According to the United Nations Development program (UNDP), Norway is one of the most fabulous nations you can live and work in. With its wonderful work and healthcare balance, it is a premier destination for expats from the UK. Healthcare in Norway is efficient but expensive when compared to other European nations.

However, thanks to the individual equality exercised by the Government, citizens and expats get the same quality of healthcare services - both in the private and public sectors - as the locals do, for the same costs.

Norwegian National Insurance Scheme

Public healthcare is funded largely by the Norwegian Government through the funds it collects from the National Insurance Scheme (NIS). It is mandatory for every Norwegian resident to annually contribute to the NIS as required, locals and expats alike.

British citizens can directly apply for an Insurance Card online, which is free if they have a valid resident permit in the country. The insurance premium is determined according to the age, gender, work environment and general health of an individual and may vary from person to person.

Public Healthcare Facilities

The Government supports all its residents, including expats and students staying here for more than a year, with excellent public healthcare facilities made available. These facilities are not completely free, but are heavily subsidized and funded through the NIS and the Government healthcare budget. You also have "free card" facilities by the Government, where all your medical expenses above NOK 2000 are borne by the NIS.

Dental care in the public sector is however, not funded by the NIS and you have pay for your treatment or opt for private medical insurances that cover dental care costs. The "free card" is not applicable for dental care.

You are free to search for any doctor or specialist you like. You may change your doctors two times a year. A list of all the registered medical practitioners can be found at www.helfo.no.

Although the public healthcare in Norway is top notch, you are subjected to long waiting periods (sometimes for up to a month or two) before you get an appointment with your preferred practitioner, unless you are need emergency treatment.

Private Healthcare Facilities

Norwegians and expats are increasingly opting for private practices, not because the medical facilities are better than public ones, but to avoid the long waiting times. Most private practitioners grant you appointments in a day or two and tend to you immediately. However, they can be really expensive. Moreover, they are not covered by the NIS and you'll need to invest in private medical insurance to cover your private practitioner consulting and treatment costs.

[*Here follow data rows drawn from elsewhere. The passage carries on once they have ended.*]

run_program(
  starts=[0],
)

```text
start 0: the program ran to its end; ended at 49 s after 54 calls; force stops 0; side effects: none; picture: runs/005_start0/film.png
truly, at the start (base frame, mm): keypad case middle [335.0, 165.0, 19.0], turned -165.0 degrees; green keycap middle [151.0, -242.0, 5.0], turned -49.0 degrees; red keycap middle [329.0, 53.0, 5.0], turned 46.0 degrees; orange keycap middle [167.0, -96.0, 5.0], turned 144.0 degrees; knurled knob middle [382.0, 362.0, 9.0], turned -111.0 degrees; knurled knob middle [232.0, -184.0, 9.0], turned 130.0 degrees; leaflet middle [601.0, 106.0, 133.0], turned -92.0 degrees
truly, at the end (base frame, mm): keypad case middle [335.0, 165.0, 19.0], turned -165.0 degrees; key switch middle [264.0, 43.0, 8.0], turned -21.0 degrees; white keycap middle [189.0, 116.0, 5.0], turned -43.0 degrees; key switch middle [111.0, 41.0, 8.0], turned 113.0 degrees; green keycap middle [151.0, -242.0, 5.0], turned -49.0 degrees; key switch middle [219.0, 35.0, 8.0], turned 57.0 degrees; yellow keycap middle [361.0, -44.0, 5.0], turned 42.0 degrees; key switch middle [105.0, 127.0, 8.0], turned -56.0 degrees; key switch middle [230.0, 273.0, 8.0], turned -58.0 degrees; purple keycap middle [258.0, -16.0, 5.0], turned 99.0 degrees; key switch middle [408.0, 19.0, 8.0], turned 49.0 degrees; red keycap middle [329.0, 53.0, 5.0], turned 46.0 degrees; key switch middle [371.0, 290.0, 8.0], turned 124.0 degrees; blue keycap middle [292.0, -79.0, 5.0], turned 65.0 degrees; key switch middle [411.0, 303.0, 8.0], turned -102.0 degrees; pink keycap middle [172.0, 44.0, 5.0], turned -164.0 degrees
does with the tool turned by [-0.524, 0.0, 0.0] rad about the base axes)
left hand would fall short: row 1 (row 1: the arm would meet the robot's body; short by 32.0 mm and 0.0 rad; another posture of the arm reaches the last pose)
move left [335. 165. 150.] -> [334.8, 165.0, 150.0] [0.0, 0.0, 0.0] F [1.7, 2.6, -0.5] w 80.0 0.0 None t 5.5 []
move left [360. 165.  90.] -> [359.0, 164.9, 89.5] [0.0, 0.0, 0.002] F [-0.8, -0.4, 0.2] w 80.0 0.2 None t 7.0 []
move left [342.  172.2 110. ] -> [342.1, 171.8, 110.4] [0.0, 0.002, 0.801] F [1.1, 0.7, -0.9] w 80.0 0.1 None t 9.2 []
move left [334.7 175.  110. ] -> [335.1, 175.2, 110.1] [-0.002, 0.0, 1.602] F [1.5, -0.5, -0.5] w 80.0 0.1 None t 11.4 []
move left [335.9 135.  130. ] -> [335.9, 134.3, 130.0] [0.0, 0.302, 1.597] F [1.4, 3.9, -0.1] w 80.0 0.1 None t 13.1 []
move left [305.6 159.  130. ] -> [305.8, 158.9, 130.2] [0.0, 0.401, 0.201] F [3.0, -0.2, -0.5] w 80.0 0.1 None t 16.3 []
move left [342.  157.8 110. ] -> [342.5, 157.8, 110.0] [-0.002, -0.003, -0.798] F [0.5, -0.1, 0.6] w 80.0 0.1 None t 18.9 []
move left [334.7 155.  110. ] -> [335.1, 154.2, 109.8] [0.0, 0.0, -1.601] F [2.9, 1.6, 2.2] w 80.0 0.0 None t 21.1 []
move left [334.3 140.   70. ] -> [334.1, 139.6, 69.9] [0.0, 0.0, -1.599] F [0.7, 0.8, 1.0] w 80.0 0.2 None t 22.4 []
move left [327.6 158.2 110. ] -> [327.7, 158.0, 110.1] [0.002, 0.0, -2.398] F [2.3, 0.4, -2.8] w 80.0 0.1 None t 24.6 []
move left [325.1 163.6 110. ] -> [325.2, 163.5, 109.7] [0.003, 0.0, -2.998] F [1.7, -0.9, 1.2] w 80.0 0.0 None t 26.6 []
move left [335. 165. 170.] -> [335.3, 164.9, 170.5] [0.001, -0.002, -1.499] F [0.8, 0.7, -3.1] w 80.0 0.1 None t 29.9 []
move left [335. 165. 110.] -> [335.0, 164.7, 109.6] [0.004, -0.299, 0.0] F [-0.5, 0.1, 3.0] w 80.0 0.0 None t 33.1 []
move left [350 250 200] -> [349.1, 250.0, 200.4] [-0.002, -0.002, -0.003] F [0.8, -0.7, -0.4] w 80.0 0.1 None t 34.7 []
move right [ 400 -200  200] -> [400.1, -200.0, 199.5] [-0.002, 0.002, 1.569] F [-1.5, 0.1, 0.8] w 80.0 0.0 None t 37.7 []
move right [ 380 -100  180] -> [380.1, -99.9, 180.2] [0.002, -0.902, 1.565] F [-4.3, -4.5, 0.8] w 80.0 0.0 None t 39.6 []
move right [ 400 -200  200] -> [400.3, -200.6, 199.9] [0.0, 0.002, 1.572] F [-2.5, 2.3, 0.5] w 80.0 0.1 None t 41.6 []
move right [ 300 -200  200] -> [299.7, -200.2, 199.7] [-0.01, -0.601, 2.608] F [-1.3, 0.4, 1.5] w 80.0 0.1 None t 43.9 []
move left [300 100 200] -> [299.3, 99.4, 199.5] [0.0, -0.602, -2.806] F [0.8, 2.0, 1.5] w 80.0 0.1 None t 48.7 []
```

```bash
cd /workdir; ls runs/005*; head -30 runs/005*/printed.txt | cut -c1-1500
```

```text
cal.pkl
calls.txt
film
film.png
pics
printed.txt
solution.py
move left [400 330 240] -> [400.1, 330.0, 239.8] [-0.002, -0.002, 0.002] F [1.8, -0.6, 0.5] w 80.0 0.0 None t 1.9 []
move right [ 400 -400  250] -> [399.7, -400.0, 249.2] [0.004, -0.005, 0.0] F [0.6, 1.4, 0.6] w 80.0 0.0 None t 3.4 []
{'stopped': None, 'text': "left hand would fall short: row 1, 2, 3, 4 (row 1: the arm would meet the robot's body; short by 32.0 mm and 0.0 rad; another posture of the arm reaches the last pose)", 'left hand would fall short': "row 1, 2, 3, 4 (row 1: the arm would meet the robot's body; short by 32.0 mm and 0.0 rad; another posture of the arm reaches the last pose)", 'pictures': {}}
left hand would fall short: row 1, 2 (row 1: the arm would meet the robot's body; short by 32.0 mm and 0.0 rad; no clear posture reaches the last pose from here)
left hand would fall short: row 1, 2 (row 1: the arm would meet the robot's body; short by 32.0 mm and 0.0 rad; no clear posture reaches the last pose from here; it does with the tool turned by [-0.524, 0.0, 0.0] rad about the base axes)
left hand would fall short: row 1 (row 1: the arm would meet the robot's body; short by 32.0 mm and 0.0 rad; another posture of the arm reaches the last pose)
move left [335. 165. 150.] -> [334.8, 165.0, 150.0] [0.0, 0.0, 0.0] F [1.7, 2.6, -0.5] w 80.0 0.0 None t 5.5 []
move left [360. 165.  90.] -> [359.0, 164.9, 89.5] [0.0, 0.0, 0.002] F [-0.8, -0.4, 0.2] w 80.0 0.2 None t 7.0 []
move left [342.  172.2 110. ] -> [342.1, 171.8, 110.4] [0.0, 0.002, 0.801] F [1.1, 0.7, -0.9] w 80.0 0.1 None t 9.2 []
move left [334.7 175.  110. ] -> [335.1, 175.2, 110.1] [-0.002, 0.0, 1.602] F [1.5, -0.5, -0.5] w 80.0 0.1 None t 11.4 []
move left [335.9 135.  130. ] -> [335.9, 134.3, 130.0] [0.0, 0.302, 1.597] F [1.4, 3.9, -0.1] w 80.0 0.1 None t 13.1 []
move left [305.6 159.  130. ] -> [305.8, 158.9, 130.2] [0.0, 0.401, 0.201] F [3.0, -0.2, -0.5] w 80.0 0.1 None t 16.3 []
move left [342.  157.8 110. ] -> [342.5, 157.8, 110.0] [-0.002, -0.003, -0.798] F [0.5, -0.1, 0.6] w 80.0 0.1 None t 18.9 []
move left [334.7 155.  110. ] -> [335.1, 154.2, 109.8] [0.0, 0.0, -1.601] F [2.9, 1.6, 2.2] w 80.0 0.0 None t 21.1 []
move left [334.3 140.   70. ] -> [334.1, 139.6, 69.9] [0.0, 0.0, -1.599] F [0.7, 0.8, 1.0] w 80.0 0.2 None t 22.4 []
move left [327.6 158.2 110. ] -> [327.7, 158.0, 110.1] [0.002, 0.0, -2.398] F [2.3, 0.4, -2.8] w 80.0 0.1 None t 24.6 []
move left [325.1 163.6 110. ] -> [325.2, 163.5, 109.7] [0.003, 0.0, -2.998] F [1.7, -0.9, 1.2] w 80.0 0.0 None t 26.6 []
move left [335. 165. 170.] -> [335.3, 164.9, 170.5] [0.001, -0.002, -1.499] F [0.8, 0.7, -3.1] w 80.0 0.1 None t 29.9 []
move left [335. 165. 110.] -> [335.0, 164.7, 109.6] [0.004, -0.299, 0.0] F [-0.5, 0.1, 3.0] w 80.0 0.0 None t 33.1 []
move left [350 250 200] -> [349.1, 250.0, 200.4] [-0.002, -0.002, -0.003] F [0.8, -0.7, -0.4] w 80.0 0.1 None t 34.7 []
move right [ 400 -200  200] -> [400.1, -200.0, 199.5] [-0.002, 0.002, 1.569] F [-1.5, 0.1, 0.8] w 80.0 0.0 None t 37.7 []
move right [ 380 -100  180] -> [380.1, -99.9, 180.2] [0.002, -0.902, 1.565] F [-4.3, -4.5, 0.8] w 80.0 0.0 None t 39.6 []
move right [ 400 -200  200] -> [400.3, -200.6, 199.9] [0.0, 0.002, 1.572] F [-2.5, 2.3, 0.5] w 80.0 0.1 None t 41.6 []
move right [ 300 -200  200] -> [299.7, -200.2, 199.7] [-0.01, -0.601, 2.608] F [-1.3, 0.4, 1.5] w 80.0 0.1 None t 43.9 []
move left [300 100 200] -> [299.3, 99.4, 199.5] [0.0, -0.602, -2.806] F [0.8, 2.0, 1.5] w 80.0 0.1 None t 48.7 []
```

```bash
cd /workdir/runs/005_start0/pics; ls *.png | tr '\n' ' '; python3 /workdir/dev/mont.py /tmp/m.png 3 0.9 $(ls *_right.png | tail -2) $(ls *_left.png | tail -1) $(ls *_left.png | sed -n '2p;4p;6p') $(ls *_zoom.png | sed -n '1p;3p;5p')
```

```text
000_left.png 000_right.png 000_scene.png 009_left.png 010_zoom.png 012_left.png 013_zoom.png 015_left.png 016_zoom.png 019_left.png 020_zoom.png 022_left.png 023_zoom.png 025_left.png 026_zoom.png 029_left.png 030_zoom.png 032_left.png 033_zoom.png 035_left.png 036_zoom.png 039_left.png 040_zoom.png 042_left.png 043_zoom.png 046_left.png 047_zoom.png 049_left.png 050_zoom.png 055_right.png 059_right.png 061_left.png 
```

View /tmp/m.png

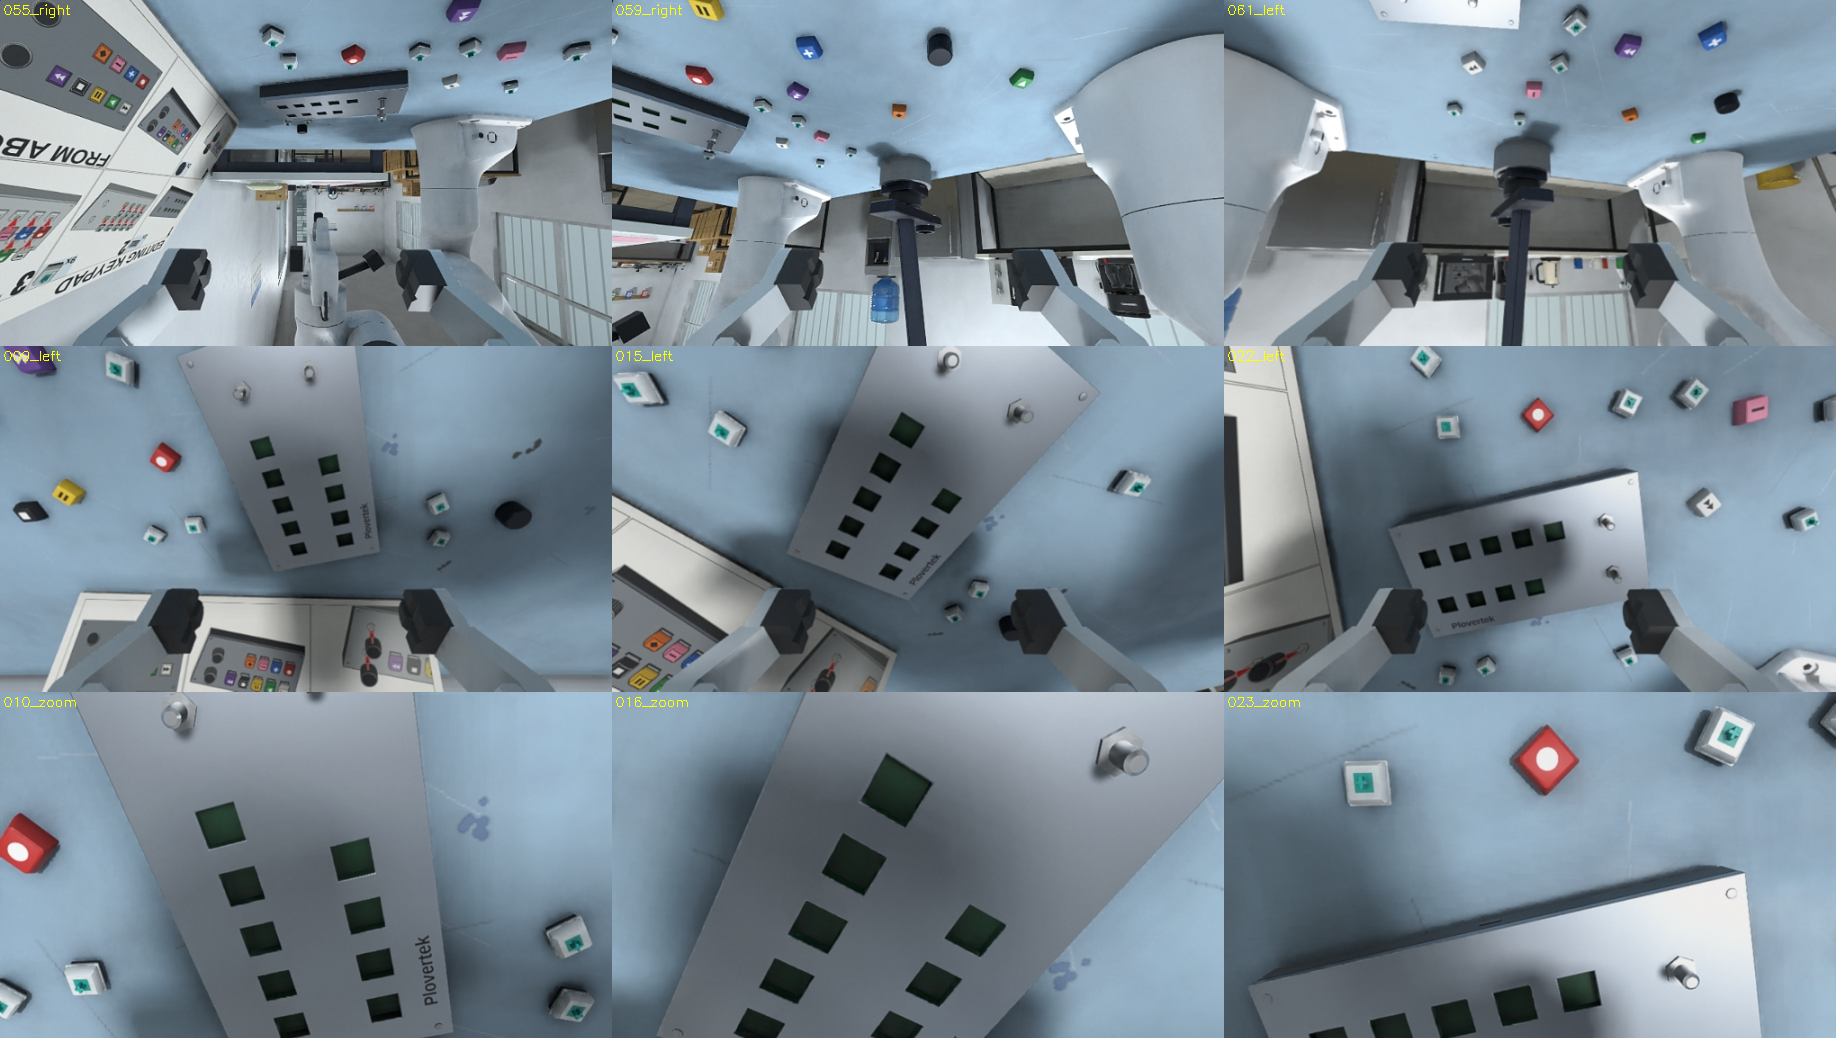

Pharmacies are found all around Norway and are open all day and sometimes, all night as well. There are two kinds of prescription medications you get at pharmacies- "the white class" which are free medicines and "the blue class" which are paid medicines. Public healthcare prescriptions are white whereas private healthcare medicines are blue. Medicines in Norway are highly subsidized for both public and private sectors.

For emergencies, you may want to contact 113 for an ambulance or 22 93 22 93 for immediate medical consultations.